Она забывала, что сама росла вздорной, бесшабашной девицей, и мало что изменилось по достижении совершеннолетия. Она всегда старалась привлечь к себе внимание окружения. Ревностное самолюбие жалило ее снова и снова, когда внимания удостаивали Летицию, которая отнюдь – была целомудренной и застенчивой девушкой. Несвойственные Летиции вспышки гнева, свидетелем которых я была недавно, отражали степень её небывалых чувств к Джеймсу Кемелли. Возможно, это была первая невинная любовь, ради которой в юности частенько подумывают расстаться с жизнью, и лишь спустя годы подобные мысли выглядят смехотворными и детскими. Я полагала, что вскоре Летицию отпустят чары духовной любви…
Меня мучил вопрос, почему Джеймс не ответил Летиции взаимностью или на худой конец не подарил ей один из своих холодных ответов в коротком письме? Почему написал Каприс, если со стороны наблюдателя Летиция располагала большими достоинствами? Мужские начала также темны для женских, как яркий солнечный свет для незрячего путника.
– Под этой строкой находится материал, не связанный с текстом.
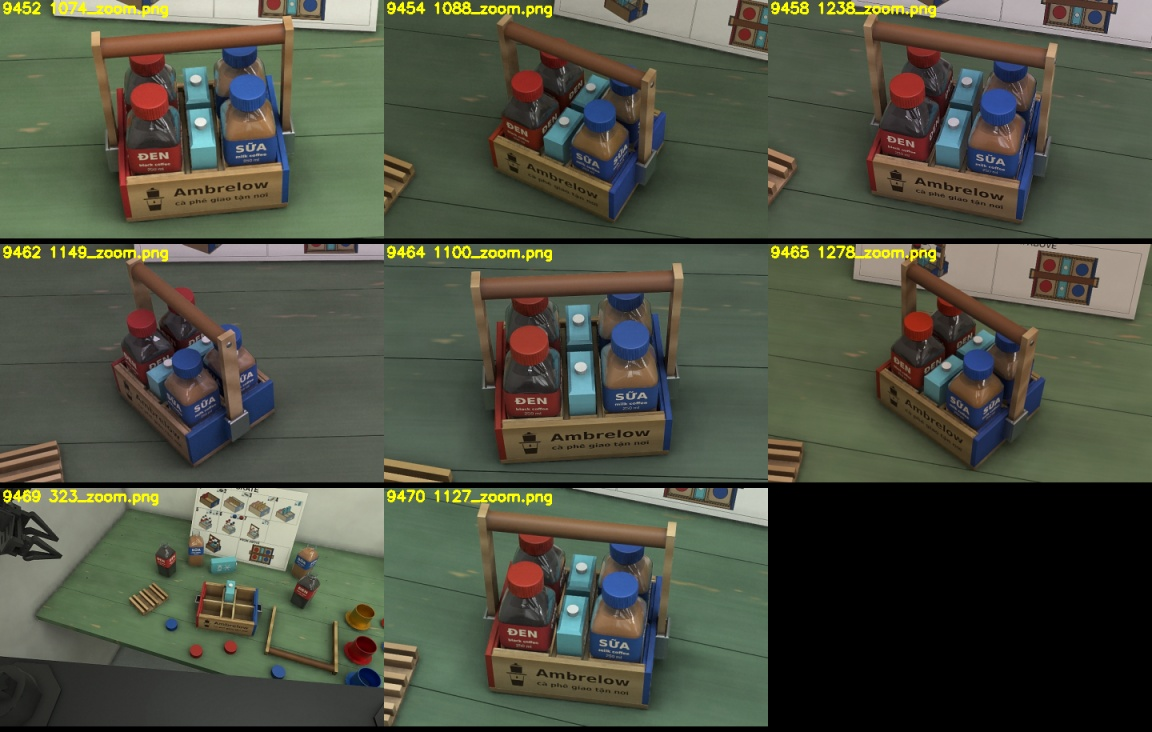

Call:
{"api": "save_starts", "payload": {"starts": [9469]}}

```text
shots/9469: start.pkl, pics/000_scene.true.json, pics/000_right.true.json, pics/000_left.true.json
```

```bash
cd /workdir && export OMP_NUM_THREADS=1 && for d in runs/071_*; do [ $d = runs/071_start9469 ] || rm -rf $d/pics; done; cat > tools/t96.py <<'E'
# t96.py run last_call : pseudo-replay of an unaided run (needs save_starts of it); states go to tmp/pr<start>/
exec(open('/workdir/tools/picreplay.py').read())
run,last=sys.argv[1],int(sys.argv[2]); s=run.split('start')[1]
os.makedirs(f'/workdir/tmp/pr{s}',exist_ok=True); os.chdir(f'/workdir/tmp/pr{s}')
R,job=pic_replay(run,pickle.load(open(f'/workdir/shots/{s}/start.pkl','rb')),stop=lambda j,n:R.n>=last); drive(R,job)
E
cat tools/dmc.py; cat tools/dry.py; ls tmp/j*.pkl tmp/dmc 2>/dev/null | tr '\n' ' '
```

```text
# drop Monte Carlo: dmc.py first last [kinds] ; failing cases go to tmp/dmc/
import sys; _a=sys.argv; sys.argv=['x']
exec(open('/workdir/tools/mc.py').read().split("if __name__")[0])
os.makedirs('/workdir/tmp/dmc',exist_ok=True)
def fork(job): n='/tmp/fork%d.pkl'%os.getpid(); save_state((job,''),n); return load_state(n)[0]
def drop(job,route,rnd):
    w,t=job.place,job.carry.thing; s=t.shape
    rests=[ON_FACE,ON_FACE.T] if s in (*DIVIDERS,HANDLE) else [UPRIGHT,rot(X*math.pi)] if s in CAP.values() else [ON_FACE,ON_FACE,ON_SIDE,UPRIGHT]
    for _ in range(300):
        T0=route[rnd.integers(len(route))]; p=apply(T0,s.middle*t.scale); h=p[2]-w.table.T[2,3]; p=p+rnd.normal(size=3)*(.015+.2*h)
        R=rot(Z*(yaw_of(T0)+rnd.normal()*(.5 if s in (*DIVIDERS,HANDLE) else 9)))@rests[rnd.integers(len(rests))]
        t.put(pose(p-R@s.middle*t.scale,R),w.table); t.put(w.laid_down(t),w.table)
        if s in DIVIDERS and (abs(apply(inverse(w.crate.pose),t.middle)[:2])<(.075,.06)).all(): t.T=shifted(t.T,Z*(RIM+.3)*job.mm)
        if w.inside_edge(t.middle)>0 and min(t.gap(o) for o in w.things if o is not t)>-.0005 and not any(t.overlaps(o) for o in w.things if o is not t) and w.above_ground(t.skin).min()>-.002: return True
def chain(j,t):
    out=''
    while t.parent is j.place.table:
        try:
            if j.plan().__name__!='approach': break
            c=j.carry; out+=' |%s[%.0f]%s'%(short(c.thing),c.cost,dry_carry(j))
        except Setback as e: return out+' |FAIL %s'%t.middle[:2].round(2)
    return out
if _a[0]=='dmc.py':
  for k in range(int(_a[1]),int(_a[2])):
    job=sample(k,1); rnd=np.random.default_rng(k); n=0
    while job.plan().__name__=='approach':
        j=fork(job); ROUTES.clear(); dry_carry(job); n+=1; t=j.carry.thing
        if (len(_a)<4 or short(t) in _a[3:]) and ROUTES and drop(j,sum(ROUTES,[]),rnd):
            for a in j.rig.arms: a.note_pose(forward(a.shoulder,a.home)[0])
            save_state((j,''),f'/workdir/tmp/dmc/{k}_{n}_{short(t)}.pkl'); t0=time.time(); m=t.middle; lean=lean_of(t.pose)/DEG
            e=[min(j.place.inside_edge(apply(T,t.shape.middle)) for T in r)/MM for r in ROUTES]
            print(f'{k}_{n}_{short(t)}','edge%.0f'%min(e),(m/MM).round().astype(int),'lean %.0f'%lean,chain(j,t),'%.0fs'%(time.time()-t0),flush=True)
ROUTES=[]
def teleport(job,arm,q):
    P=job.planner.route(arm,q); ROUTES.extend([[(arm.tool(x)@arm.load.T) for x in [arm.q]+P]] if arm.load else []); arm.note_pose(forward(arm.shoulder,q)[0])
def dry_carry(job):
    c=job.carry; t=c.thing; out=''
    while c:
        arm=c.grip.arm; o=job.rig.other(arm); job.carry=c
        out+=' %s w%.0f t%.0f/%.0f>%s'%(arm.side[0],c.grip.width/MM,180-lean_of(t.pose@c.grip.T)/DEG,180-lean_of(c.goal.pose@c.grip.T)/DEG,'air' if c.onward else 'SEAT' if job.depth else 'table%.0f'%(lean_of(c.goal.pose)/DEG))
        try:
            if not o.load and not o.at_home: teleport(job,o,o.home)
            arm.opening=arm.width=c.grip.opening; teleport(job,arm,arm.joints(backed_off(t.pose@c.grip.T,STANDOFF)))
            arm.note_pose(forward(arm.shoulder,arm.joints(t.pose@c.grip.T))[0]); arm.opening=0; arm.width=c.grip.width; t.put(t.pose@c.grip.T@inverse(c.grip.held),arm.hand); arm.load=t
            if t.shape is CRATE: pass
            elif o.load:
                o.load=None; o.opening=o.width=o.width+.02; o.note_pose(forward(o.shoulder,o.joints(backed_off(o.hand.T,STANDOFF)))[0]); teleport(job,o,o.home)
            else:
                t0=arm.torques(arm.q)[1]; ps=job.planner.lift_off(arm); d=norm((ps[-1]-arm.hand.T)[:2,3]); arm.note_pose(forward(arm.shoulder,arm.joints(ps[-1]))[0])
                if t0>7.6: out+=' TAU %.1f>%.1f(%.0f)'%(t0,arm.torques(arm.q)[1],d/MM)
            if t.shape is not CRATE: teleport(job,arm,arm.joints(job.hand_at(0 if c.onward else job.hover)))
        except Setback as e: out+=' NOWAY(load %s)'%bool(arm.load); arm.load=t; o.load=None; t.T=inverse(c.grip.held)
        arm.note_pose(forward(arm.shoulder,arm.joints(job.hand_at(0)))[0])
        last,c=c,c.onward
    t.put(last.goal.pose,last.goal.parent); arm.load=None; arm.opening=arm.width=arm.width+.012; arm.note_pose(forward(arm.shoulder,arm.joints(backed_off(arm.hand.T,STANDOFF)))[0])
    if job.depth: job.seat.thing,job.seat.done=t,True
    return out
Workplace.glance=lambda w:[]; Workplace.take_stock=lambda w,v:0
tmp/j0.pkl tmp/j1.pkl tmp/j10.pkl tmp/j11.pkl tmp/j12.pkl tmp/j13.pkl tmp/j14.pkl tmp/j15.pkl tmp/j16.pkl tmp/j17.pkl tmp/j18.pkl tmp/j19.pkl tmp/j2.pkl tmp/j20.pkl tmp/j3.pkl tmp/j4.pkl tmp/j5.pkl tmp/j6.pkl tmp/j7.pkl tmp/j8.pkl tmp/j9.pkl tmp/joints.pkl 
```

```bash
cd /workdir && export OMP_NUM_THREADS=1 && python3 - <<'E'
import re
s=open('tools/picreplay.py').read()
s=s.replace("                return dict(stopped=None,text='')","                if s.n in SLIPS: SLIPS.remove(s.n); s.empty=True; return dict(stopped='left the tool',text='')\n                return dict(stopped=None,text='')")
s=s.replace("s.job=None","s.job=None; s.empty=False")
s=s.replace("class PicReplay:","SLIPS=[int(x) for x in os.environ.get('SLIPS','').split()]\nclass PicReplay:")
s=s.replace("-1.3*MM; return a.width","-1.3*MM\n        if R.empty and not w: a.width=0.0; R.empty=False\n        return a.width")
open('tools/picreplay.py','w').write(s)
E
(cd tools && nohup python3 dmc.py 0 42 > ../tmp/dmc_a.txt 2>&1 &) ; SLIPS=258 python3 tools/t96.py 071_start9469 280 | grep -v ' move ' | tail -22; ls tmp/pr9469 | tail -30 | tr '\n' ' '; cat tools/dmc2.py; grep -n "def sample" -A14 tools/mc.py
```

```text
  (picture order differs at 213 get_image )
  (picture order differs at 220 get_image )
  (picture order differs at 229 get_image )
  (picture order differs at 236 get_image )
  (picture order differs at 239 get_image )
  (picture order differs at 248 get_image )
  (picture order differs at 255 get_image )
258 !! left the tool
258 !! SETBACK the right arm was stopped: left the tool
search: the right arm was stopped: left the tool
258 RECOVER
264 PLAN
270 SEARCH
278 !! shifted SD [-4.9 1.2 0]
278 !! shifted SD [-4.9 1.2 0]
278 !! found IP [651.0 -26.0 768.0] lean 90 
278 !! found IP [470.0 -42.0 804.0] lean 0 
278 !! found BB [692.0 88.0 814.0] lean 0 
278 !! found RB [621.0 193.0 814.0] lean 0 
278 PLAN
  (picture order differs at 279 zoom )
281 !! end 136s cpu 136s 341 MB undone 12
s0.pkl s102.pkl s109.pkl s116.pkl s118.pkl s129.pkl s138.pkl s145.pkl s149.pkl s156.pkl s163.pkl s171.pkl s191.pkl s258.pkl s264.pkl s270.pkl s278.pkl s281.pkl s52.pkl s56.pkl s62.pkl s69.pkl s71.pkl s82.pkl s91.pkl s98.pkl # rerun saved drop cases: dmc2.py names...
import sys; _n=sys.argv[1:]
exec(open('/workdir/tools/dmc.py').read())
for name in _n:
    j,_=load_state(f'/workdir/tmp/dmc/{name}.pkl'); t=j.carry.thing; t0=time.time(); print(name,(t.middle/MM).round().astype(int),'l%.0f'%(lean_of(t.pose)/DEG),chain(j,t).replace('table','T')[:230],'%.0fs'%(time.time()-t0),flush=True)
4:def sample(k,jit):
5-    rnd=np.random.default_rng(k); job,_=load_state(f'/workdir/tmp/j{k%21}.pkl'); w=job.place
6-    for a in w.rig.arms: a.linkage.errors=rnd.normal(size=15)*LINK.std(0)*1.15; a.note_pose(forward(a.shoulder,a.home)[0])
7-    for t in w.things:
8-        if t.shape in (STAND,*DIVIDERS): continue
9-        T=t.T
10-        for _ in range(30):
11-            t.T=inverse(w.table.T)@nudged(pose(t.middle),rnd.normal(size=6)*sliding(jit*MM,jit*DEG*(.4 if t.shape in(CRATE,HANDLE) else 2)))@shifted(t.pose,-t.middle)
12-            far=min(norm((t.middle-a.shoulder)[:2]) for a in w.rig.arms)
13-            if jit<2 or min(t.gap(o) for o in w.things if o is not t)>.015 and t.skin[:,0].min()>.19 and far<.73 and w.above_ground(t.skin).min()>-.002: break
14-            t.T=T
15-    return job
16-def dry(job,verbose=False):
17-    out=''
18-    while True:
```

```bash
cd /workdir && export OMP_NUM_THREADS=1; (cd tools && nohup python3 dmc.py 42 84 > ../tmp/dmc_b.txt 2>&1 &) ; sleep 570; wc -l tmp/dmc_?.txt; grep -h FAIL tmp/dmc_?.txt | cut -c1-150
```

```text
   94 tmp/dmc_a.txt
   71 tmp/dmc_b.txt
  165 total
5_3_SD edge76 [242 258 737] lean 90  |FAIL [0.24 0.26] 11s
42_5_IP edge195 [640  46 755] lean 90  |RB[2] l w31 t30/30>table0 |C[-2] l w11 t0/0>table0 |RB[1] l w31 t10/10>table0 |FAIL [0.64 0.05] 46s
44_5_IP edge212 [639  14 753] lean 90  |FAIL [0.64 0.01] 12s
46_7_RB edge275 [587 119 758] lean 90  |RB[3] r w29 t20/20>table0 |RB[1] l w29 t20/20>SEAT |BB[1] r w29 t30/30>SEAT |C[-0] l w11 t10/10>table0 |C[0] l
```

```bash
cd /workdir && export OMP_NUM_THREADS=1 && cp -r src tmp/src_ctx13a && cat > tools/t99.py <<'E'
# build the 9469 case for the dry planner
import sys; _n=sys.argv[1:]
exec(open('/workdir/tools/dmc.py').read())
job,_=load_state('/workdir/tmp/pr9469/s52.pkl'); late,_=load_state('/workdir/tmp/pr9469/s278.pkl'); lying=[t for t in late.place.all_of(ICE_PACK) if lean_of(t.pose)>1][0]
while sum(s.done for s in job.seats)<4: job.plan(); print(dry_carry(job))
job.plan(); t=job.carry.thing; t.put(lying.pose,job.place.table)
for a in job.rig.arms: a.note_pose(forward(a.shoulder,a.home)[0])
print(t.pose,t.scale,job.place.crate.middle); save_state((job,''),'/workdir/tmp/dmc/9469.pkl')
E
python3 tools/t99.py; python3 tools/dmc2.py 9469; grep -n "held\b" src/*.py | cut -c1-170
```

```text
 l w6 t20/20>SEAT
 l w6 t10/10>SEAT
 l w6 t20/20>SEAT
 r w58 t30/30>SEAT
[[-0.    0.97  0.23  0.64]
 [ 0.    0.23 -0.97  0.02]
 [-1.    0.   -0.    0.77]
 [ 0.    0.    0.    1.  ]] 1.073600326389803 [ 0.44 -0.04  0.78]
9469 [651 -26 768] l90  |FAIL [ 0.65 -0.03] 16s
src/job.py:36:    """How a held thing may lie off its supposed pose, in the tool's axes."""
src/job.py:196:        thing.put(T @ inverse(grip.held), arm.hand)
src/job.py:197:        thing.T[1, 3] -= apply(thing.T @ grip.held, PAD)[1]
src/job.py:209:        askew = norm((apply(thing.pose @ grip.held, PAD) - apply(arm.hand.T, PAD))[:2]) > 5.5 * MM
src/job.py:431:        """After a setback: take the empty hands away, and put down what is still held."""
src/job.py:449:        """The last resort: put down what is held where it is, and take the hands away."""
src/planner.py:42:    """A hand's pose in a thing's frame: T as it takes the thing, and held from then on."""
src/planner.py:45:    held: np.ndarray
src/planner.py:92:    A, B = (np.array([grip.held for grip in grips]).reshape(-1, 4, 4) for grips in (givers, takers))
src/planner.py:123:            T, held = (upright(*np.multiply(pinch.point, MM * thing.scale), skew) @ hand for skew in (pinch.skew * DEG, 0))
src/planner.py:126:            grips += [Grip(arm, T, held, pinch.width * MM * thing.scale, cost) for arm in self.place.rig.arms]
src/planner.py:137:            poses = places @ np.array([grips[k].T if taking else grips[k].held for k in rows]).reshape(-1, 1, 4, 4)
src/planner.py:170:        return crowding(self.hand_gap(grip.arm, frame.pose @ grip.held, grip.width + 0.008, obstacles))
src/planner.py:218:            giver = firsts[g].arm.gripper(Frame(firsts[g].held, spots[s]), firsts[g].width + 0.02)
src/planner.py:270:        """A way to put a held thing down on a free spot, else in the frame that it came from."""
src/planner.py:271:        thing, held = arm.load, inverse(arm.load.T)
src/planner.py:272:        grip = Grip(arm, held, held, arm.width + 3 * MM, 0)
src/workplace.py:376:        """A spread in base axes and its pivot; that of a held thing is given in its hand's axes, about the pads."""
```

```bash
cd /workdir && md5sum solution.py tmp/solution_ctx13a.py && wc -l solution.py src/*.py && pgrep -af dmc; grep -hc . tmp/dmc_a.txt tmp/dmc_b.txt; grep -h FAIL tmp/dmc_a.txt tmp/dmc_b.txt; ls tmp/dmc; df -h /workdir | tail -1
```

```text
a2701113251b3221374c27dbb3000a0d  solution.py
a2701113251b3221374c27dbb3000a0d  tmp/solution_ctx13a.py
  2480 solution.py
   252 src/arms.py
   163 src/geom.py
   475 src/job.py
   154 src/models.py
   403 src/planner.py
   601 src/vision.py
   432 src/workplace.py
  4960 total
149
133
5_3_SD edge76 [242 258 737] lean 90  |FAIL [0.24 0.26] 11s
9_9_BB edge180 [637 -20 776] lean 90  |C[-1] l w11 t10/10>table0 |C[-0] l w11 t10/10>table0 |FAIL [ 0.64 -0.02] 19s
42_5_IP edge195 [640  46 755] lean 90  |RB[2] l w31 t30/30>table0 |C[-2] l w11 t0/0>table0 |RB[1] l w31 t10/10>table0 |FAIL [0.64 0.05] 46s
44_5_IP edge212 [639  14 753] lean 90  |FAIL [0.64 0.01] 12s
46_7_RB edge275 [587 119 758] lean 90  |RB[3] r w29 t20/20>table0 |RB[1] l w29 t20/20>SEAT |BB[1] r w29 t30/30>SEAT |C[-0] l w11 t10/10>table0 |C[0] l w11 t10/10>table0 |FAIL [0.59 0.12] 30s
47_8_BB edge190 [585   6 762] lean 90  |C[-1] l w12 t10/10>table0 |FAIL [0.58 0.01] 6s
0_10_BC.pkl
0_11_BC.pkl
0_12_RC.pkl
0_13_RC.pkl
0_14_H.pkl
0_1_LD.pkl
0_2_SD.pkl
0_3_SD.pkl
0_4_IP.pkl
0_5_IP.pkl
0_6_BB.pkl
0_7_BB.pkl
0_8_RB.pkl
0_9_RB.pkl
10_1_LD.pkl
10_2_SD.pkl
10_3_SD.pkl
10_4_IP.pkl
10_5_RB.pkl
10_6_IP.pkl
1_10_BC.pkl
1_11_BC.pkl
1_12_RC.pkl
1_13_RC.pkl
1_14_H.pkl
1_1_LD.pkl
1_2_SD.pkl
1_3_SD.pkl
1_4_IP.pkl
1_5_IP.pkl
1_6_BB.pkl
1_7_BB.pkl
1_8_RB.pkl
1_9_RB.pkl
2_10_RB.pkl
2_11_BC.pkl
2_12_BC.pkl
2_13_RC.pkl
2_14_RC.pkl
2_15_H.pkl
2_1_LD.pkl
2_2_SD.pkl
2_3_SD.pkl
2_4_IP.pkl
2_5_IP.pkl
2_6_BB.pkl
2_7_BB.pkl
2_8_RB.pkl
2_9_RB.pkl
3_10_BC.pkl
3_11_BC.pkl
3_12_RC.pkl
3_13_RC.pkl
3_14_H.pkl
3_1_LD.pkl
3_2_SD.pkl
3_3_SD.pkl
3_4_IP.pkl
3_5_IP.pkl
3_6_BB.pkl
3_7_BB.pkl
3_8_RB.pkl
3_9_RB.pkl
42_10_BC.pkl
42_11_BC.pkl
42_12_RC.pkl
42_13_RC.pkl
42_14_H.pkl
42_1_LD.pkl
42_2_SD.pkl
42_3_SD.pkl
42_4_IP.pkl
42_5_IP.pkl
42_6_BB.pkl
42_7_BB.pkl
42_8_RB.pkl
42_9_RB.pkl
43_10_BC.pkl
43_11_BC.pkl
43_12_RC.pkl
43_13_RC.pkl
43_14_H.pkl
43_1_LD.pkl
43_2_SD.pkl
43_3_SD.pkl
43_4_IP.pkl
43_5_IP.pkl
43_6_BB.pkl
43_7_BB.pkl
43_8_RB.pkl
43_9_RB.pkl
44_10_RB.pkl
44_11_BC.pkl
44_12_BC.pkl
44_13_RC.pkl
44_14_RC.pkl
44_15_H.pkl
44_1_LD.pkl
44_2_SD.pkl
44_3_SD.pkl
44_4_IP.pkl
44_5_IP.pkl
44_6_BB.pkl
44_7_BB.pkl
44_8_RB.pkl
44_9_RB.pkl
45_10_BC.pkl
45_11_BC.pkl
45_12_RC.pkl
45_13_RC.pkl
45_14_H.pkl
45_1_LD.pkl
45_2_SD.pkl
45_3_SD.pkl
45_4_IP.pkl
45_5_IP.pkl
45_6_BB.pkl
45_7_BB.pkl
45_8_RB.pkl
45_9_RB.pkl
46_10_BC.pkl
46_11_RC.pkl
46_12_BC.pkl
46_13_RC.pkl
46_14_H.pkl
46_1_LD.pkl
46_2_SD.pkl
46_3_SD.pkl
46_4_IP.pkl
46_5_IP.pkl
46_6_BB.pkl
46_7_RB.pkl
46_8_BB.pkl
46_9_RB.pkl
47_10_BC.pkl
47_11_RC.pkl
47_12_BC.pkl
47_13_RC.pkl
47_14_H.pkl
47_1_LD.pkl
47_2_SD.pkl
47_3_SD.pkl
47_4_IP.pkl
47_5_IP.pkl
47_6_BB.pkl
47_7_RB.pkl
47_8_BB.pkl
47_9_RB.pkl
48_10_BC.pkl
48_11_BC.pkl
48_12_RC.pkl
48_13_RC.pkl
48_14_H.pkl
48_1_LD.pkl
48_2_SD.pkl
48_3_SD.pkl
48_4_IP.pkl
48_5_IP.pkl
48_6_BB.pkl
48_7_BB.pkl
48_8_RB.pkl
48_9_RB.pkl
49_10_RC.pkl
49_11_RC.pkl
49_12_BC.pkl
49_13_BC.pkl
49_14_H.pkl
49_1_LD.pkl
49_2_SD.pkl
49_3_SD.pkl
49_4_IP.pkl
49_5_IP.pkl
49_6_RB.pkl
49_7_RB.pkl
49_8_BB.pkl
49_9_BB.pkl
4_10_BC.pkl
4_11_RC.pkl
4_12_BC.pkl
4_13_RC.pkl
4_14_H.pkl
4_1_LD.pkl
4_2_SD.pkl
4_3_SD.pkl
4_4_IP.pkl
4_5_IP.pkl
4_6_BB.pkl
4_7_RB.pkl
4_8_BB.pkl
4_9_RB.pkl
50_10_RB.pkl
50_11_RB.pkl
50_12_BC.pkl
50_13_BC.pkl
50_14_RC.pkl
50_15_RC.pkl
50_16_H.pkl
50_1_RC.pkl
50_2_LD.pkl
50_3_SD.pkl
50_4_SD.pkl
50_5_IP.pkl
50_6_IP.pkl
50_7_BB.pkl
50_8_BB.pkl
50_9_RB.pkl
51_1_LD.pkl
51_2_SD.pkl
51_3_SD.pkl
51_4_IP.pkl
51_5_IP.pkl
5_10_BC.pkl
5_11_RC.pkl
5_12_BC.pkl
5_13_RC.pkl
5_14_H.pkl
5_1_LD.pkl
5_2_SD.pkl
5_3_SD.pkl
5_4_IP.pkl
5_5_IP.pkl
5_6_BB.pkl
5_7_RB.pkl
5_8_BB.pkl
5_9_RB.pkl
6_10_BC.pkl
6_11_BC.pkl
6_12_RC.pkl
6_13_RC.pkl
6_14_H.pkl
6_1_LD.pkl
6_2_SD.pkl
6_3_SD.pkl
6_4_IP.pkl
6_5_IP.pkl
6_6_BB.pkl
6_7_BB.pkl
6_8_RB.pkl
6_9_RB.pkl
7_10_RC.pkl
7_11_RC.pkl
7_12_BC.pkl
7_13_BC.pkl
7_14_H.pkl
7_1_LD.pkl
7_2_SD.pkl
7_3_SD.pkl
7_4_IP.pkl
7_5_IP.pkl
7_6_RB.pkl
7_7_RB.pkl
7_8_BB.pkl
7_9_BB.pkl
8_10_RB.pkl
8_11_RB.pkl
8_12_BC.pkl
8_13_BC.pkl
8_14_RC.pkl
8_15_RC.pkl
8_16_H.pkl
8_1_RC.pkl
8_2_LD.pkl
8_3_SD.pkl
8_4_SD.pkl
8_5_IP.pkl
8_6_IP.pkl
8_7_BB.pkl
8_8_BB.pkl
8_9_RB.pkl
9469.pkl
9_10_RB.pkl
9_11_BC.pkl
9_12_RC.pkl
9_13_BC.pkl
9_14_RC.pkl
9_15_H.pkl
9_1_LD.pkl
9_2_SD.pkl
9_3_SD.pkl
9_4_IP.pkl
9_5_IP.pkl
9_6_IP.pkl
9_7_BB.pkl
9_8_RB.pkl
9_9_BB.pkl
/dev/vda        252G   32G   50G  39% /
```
Их зарево ощутимо, и в то же время непредсказуемо; их можно принять, но не постичь силой женского представления.
Ещё большей интригой, чем от логичности действий Джеймса, веяло от поведения Каприс за столом у Медичи. Она была сама не своя, закрывая на тысячу замков некую тайну, известную только ей, и тот страх, что о тайне прознают все на свете, терзал её существо. Она не снимала палантин ни дома, ни на улице, когда выходила на прогулки. Мои домыслы становились один кошмарнее другого.